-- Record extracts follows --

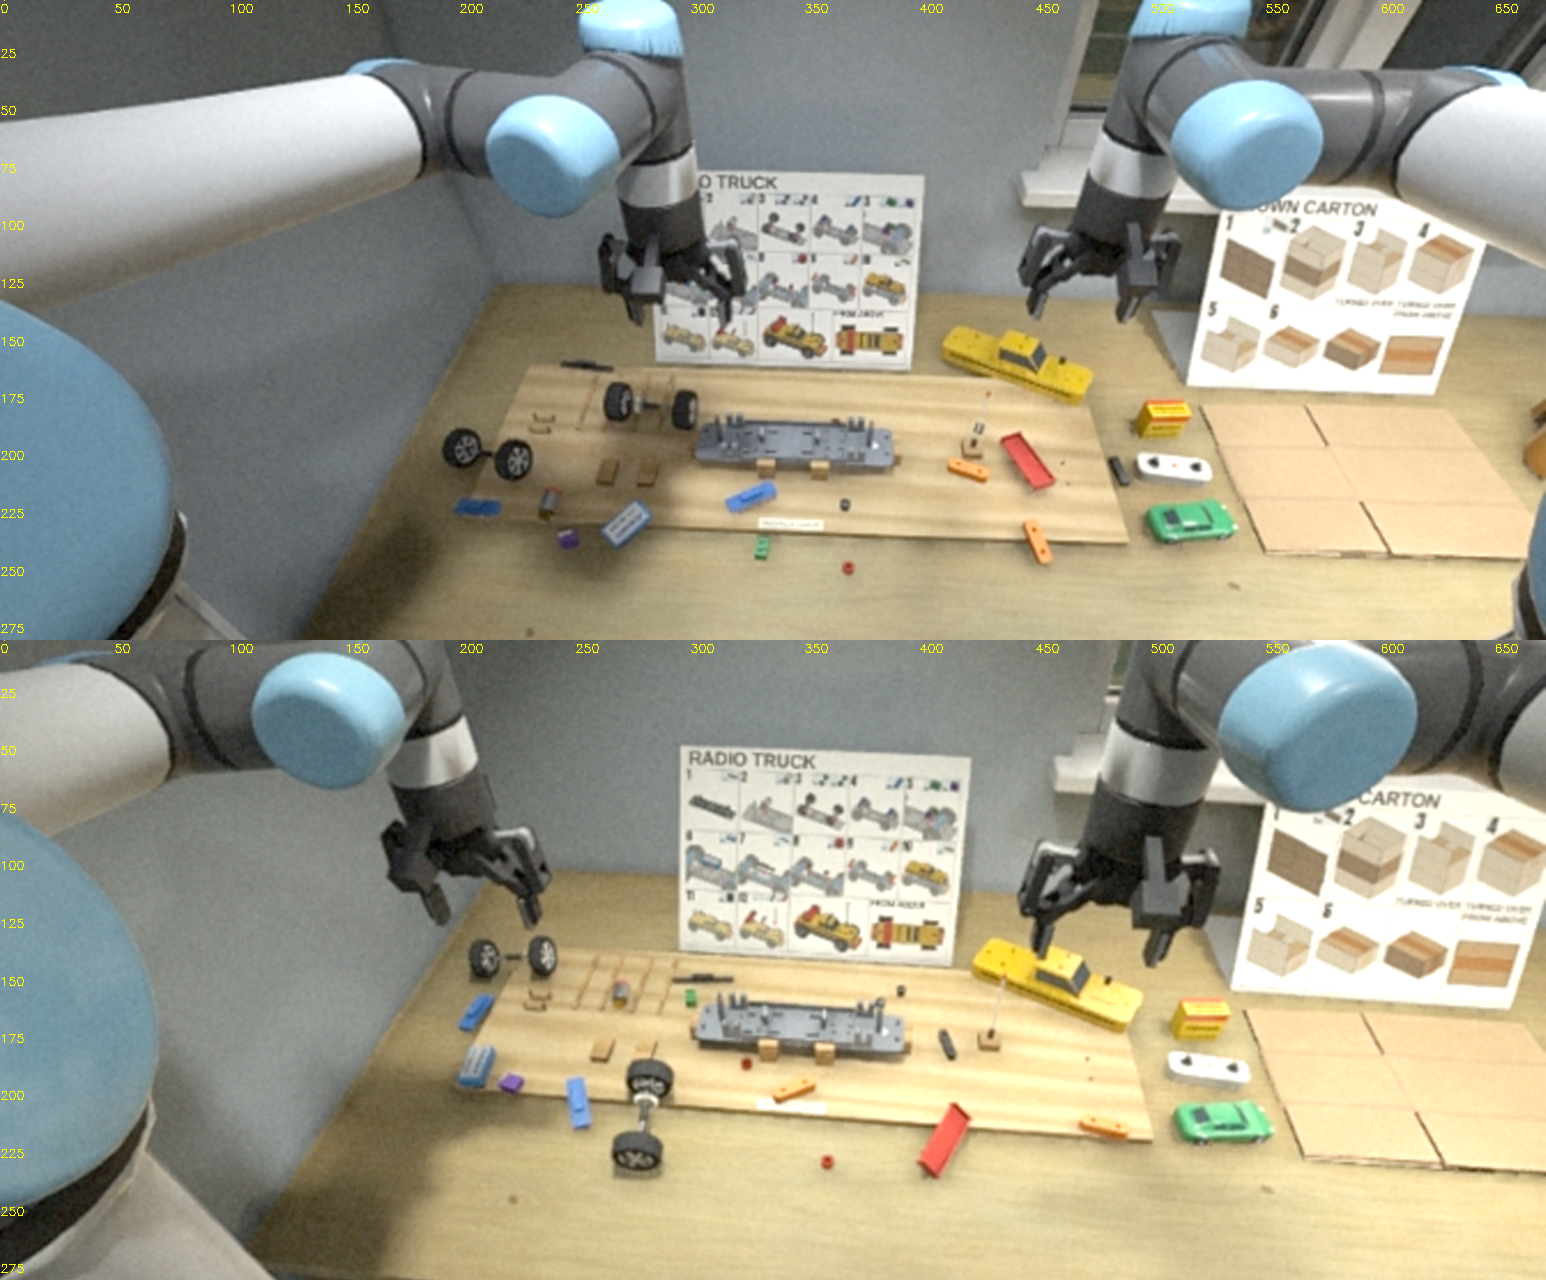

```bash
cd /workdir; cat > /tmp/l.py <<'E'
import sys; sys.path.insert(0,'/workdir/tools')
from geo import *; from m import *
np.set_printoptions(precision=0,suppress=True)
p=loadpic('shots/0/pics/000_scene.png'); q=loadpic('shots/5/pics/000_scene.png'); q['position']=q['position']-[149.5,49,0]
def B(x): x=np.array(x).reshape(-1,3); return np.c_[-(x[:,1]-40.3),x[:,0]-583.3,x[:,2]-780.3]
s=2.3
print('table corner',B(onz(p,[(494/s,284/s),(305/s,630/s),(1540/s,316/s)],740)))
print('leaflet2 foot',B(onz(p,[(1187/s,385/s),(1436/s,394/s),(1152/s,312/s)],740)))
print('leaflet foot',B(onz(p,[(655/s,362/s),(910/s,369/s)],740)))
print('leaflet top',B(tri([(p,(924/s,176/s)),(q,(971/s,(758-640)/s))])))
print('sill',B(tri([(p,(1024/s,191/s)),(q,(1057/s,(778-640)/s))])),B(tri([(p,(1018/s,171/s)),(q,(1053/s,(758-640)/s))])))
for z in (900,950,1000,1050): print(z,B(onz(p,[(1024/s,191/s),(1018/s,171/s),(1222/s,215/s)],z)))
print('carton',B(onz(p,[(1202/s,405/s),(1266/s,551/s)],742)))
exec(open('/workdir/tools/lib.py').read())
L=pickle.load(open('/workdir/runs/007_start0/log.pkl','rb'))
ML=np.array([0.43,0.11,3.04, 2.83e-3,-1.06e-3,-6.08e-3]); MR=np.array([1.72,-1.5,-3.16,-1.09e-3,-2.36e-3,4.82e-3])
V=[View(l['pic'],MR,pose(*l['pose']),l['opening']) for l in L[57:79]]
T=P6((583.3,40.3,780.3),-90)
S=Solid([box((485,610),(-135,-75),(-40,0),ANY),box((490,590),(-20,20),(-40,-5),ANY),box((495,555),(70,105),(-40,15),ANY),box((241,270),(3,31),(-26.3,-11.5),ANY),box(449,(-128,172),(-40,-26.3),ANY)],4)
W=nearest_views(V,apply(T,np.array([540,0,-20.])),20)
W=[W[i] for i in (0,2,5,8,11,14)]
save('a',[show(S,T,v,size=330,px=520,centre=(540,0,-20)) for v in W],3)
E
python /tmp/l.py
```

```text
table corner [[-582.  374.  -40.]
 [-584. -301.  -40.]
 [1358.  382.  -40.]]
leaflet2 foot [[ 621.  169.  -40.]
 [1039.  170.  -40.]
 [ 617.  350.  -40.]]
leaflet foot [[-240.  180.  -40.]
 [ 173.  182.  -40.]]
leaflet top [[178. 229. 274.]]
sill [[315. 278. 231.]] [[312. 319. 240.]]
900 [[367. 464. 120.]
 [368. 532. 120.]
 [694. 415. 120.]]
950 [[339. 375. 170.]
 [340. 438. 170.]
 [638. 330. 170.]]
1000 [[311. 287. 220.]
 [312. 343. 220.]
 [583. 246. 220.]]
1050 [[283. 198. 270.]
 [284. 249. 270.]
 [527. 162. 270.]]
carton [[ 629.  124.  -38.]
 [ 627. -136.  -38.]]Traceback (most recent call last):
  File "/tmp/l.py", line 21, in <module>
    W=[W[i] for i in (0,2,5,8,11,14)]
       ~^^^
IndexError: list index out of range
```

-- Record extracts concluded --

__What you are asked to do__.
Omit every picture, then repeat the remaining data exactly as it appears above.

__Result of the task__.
```bash
cd /workdir; cat > /tmp/l.py <<'E'
import sys; sys.path.insert(0,'/workdir/tools')
from geo import *; from m import *
np.set_printoptions(precision=0,suppress=True)
p=loadpic('shots/0/pics/000_scene.png'); q=loadpic('shots/5/pics/000_scene.png'); q['position']=q['position']-[149.5,49,0]
def B(x): x=np.array(x).reshape(-1,3); return np.c_[-(x[:,1]-40.3),x[:,0]-583.3,x[:,2]-780.3]
s=2.3
print('table corner',B(onz(p,[(494/s,284/s),(305/s,630/s),(1540/s,316/s)],740)))
print('leaflet2 foot',B(onz(p,[(1187/s,385/s),(1436/s,394/s),(1152/s,312/s)],740)))
print('leaflet foot',B(onz(p,[(655/s,362/s),(910/s,369/s)],740)))
print('leaflet top',B(tri([(p,(924/s,176/s)),(q,(971/s,(758-640)/s))])))
print('sill',B(tri([(p,(1024/s,191/s)),(q,(1057/s,(778-640)/s))])),B(tri([(p,(1018/s,171/s)),(q,(1053/s,(758-640)/s))])))
for z in (900,950,1000,1050): print(z,B(onz(p,[(1024/s,191/s),(1018/s,171/s),(1222/s,215/s)],z)))
print('carton',B(onz(p,[(1202/s,405/s),(1266/s,551/s)],742)))
exec(open('/workdir/tools/lib.py').read())
L=pickle.load(open('/workdir/runs/007_start0/log.pkl','rb'))
ML=np.array([0.43,0.11,3.04, 2.83e-3,-1.06e-3,-6.08e-3]); MR=np.array([1.72,-1.5,-3.16,-1.09e-3,-2.36e-3,4.82e-3])
V=[View(l['pic'],MR,pose(*l['pose']),l['opening']) for l in L[57:79]]
T=P6((583.3,40.3,780.3),-90)
S=Solid([box((485,610),(-135,-75),(-40,0),ANY),box((490,590),(-20,20),(-40,-5),ANY),box((495,555),(70,105),(-40,15),ANY),box((241,270),(3,31),(-26.3,-11.5),ANY),box(449,(-128,172),(-40,-26.3),ANY)],4)
W=nearest_views(V,apply(T,np.array([540,0,-20.])),20)
W=[W[i] for i in (0,2,5,8,11,14)]
save('a',[show(S,T,v,size=330,px=520,centre=(540,0,-20)) for v in W],3)
E
python /tmp/l.py
```

```text
table corner [[-582.  374.  -40.]
 [-584. -301.  -40.]
 [1358.  382.  -40.]]
leaflet2 foot [[ 621.  169.  -40.]
 [1039.  170.  -40.]
 [ 617.  350.  -40.]]
leaflet foot [[-240.  180.  -40.]
 [ 173.  182.  -40.]]
leaflet top [[178. 229. 274.]]
sill [[315. 278. 231.]] [[312. 319. 240.]]
900 [[367. 464. 120.]
 [368. 532. 120.]
 [694. 415. 120.]]
950 [[339. 375. 170.]
 [340. 438. 170.]
 [638. 330. 170.]]
1000 [[311. 287. 220.]
 [312. 343. 220.]
 [583. 246. 220.]]
1050 [[283. 198. 270.]
 [284. 249. 270.]
 [527. 162. 270.]]
carton [[ 629.  124.  -38.]
 [ 627. -136.  -38.]]Traceback (most recent call last):
  File "/tmp/l.py", line 21, in <module>
    W=[W[i] for i in (0,2,5,8,11,14)]
       ~^^^
IndexError: list index out of range
```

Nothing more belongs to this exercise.